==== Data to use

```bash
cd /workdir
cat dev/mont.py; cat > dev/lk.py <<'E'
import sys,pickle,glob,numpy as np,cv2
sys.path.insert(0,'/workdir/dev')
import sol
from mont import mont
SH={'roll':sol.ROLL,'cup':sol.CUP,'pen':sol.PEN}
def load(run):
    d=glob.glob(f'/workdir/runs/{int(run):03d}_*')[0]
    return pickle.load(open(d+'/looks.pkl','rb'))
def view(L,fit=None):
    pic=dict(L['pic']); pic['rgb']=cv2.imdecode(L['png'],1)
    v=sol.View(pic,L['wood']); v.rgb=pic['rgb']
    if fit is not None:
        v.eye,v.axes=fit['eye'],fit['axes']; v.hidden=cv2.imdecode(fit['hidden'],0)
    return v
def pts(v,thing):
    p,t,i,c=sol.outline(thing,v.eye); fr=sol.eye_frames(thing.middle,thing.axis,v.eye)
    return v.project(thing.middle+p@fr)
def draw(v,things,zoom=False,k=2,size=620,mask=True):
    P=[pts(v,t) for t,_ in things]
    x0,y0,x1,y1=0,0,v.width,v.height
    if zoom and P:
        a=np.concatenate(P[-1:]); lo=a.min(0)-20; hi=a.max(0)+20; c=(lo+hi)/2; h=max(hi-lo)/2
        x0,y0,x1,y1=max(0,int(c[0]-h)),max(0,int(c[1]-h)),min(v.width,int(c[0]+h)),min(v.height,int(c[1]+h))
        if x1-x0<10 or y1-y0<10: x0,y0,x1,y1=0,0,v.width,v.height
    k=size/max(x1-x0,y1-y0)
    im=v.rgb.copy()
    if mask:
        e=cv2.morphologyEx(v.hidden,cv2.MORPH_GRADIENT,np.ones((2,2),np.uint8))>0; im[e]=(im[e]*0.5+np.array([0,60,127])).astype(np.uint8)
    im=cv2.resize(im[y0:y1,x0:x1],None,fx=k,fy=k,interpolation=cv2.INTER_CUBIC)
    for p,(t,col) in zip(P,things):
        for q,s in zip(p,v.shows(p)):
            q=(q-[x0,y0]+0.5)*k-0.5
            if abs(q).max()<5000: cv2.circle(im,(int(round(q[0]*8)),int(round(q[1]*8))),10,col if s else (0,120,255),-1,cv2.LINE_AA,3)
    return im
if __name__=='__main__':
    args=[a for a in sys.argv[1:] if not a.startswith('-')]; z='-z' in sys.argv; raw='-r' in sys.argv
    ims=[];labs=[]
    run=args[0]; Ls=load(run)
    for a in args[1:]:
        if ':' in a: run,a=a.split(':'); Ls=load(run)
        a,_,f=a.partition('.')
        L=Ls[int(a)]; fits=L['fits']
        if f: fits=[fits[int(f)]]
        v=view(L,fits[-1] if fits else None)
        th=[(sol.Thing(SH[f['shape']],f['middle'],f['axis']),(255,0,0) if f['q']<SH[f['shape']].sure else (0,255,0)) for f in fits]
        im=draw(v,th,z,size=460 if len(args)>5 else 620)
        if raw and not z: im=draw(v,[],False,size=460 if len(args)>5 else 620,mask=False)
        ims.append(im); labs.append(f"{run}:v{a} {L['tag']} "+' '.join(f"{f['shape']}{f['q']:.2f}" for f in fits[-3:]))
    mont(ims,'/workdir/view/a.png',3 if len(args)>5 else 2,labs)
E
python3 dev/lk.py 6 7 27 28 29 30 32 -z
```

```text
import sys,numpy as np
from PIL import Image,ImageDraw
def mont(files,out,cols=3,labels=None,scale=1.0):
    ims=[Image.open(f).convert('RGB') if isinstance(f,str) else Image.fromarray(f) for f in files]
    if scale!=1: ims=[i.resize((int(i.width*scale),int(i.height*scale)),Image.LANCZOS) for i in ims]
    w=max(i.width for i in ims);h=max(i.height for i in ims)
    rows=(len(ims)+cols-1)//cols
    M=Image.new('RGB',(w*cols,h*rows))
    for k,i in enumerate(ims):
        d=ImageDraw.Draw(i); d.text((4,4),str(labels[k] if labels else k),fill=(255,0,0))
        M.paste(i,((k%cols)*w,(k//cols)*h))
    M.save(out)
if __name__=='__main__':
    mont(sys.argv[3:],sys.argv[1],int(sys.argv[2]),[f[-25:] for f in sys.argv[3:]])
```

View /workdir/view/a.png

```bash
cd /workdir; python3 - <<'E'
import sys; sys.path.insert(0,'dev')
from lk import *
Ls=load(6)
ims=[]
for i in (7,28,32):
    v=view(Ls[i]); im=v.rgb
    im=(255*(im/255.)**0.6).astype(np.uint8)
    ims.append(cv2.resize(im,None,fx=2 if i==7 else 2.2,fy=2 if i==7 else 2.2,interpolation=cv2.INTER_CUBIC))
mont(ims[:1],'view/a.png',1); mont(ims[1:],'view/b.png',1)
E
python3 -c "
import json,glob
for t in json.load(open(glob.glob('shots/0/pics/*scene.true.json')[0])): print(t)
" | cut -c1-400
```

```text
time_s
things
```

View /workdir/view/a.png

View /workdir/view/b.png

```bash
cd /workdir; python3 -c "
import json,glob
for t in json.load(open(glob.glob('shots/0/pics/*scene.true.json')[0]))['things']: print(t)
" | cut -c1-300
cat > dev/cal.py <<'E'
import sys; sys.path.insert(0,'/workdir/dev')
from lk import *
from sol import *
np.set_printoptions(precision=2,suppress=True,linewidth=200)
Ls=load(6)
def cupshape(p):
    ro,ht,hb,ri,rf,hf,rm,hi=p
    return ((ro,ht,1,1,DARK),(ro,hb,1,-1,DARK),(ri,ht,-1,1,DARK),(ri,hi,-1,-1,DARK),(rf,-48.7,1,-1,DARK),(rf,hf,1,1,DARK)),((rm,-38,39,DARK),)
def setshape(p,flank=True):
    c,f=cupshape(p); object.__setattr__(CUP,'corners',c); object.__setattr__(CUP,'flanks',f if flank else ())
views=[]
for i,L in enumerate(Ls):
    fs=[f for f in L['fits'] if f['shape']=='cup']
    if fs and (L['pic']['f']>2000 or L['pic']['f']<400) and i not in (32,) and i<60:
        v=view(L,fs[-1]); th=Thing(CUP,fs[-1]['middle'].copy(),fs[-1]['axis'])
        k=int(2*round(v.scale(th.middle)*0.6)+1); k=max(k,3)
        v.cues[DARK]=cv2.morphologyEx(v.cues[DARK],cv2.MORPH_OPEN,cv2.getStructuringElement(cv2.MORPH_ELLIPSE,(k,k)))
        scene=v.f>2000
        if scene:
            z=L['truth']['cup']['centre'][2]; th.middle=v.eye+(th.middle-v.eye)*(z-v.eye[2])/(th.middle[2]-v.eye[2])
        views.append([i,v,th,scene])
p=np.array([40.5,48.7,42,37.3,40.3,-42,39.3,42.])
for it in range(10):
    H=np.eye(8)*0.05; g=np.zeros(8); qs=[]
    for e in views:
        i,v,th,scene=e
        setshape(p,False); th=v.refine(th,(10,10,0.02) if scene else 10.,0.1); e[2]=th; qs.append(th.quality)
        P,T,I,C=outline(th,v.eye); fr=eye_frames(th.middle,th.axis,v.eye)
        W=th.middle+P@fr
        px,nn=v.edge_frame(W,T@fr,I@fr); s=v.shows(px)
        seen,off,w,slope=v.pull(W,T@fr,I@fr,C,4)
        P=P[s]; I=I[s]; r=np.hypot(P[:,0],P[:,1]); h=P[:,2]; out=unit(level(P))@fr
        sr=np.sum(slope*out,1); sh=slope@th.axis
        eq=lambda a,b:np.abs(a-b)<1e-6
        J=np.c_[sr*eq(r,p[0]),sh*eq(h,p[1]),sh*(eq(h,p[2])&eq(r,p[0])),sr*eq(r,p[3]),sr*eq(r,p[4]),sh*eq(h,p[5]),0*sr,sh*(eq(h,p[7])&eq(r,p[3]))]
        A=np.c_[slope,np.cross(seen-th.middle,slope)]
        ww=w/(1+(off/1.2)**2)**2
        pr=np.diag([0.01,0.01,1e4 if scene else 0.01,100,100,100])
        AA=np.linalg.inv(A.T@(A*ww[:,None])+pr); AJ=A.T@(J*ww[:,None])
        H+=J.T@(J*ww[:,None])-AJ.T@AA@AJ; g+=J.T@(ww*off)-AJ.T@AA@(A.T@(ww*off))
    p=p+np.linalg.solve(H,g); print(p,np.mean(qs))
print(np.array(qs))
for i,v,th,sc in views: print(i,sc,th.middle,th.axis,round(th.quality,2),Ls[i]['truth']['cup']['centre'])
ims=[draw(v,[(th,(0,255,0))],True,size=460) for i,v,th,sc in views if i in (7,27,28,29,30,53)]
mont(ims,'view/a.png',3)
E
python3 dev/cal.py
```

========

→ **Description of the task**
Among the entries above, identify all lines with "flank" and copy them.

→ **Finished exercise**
def setshape(p,flank=True):
    c,f=cupshape(p); object.__setattr__(CUP,'corners',c); object.__setattr__(CUP,'flanks',f if flank else ())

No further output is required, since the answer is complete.